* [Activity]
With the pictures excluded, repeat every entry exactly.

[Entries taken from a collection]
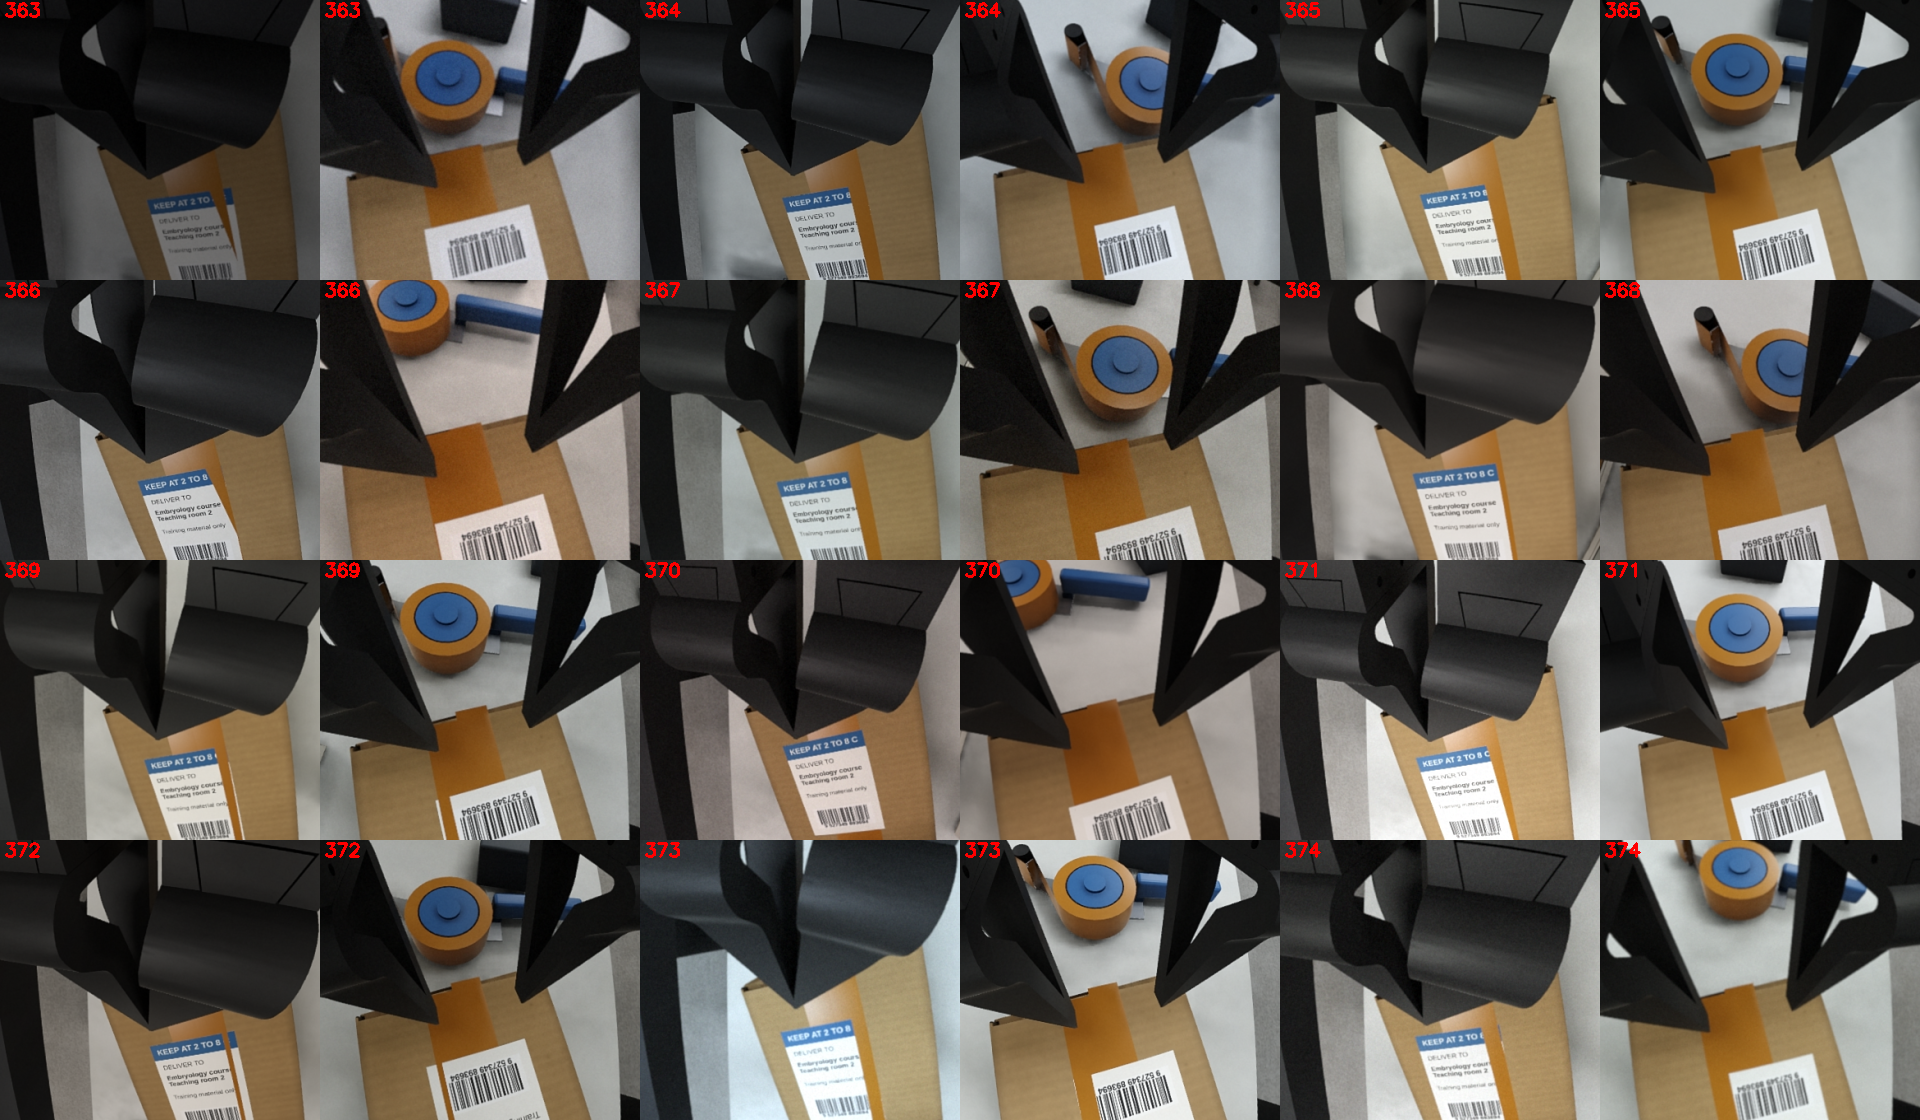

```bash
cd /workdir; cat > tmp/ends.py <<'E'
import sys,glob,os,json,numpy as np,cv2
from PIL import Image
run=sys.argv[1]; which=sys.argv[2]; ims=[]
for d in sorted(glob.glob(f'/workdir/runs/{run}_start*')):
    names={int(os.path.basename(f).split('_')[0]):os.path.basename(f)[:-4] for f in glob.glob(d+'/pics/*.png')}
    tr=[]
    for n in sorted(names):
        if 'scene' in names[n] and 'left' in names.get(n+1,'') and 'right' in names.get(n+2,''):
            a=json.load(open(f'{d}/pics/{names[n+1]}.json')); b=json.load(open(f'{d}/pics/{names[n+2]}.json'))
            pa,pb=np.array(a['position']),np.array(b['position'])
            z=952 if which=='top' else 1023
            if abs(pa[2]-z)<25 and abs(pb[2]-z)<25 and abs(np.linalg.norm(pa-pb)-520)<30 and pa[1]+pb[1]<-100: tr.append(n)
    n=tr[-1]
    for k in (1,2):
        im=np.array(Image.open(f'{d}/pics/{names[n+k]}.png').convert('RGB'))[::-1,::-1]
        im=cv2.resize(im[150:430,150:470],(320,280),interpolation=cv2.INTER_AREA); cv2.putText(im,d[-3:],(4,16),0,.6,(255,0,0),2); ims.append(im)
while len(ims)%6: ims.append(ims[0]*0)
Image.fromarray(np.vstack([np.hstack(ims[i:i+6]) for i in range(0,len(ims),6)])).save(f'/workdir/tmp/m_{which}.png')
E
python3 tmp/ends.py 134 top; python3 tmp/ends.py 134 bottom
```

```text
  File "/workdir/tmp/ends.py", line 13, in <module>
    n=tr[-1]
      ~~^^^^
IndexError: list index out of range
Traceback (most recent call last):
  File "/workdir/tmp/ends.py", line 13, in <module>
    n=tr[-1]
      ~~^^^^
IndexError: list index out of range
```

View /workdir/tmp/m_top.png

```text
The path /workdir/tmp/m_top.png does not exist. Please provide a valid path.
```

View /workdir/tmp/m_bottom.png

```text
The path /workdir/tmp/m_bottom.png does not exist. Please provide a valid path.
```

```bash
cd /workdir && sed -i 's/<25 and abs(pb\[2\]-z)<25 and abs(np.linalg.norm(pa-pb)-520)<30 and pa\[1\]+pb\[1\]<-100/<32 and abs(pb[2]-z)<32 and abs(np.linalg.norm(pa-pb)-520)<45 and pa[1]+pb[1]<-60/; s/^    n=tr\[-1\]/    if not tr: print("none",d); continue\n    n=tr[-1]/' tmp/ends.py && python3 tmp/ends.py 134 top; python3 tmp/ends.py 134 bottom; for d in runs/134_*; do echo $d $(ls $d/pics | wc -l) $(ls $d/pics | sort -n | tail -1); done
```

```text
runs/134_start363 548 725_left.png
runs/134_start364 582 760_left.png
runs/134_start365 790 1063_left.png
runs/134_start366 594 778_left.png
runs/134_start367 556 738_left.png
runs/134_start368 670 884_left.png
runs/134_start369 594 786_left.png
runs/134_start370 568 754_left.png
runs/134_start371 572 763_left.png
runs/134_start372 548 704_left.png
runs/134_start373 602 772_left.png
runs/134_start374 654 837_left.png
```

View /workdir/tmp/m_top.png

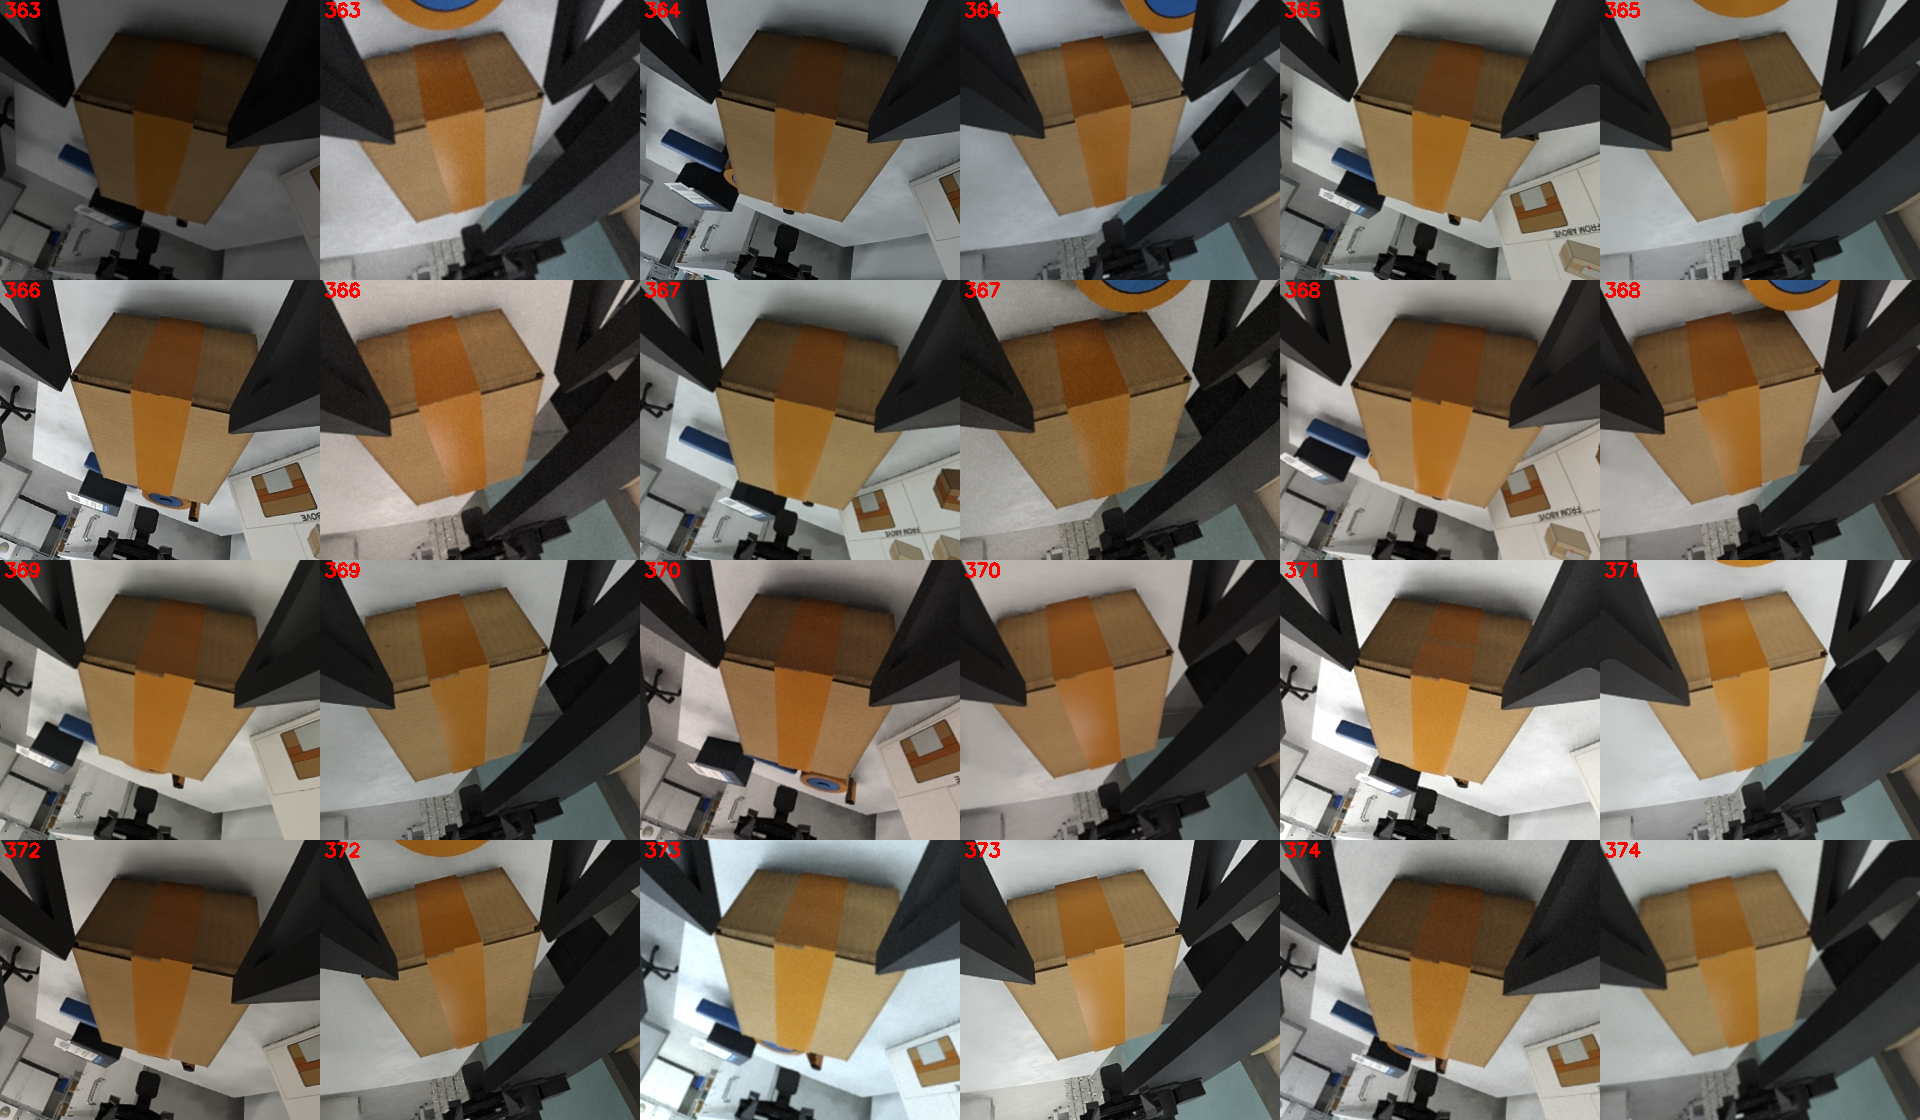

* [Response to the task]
```bash
cd /workdir; cat > tmp/ends.py <<'E'
import sys,glob,os,json,numpy as np,cv2
from PIL import Image
run=sys.argv[1]; which=sys.argv[2]; ims=[]
for d in sorted(glob.glob(f'/workdir/runs/{run}_start*')):
    names={int(os.path.basename(f).split('_')[0]):os.path.basename(f)[:-4] for f in glob.glob(d+'/pics/*.png')}
    tr=[]
    for n in sorted(names):
        if 'scene' in names[n] and 'left' in names.get(n+1,'') and 'right' in names.get(n+2,''):
            a=json.load(open(f'{d}/pics/{names[n+1]}.json')); b=json.load(open(f'{d}/pics/{names[n+2]}.json'))
            pa,pb=np.array(a['position']),np.array(b['position'])
            z=952 if which=='top' else 1023
            if abs(pa[2]-z)<25 and abs(pb[2]-z)<25 and abs(np.linalg.norm(pa-pb)-520)<30 and pa[1]+pb[1]<-100: tr.append(n)
    n=tr[-1]
    for k in (1,2):
        im=np.array(Image.open(f'{d}/pics/{names[n+k]}.png').convert('RGB'))[::-1,::-1]
        im=cv2.resize(im[150:430,150:470],(320,280),interpolation=cv2.INTER_AREA); cv2.putText(im,d[-3:],(4,16),0,.6,(255,0,0),2); ims.append(im)
while len(ims)%6: ims.append(ims[0]*0)
Image.fromarray(np.vstack([np.hstack(ims[i:i+6]) for i in range(0,len(ims),6)])).save(f'/workdir/tmp/m_{which}.png')
E
python3 tmp/ends.py 134 top; python3 tmp/ends.py 134 bottom
```

```text
  File "/workdir/tmp/ends.py", line 13, in <module>
    n=tr[-1]
      ~~^^^^
IndexError: list index out of range
Traceback (most recent call last):
  File "/workdir/tmp/ends.py", line 13, in <module>
    n=tr[-1]
      ~~^^^^
IndexError: list index out of range
```

View /workdir/tmp/m_top.png

```text
The path /workdir/tmp/m_top.png does not exist. Please provide a valid path.
```

View /workdir/tmp/m_bottom.png

```text
The path /workdir/tmp/m_bottom.png does not exist. Please provide a valid path.
```

```bash
cd /workdir && sed -i 's/<25 and abs(pb\[2\]-z)<25 and abs(np.linalg.norm(pa-pb)-520)<30 and pa\[1\]+pb\[1\]<-100/<32 and abs(pb[2]-z)<32 and abs(np.linalg.norm(pa-pb)-520)<45 and pa[1]+pb[1]<-60/; s/^    n=tr\[-1\]/    if not tr: print("none",d); continue\n    n=tr[-1]/' tmp/ends.py && python3 tmp/ends.py 134 top; python3 tmp/ends.py 134 bottom; for d in runs/134_*; do echo $d $(ls $d/pics | wc -l) $(ls $d/pics | sort -n | tail -1); done
```

```text
runs/134_start363 548 725_left.png
runs/134_start364 582 760_left.png
runs/134_start365 790 1063_left.png
runs/134_start366 594 778_left.png
runs/134_start367 556 738_left.png
runs/134_start368 670 884_left.png
runs/134_start369 594 786_left.png
runs/134_start370 568 754_left.png
runs/134_start371 572 763_left.png
runs/134_start372 548 704_left.png
runs/134_start373 602 772_left.png
runs/134_start374 654 837_left.png
```

View /workdir/tmp/m_top.png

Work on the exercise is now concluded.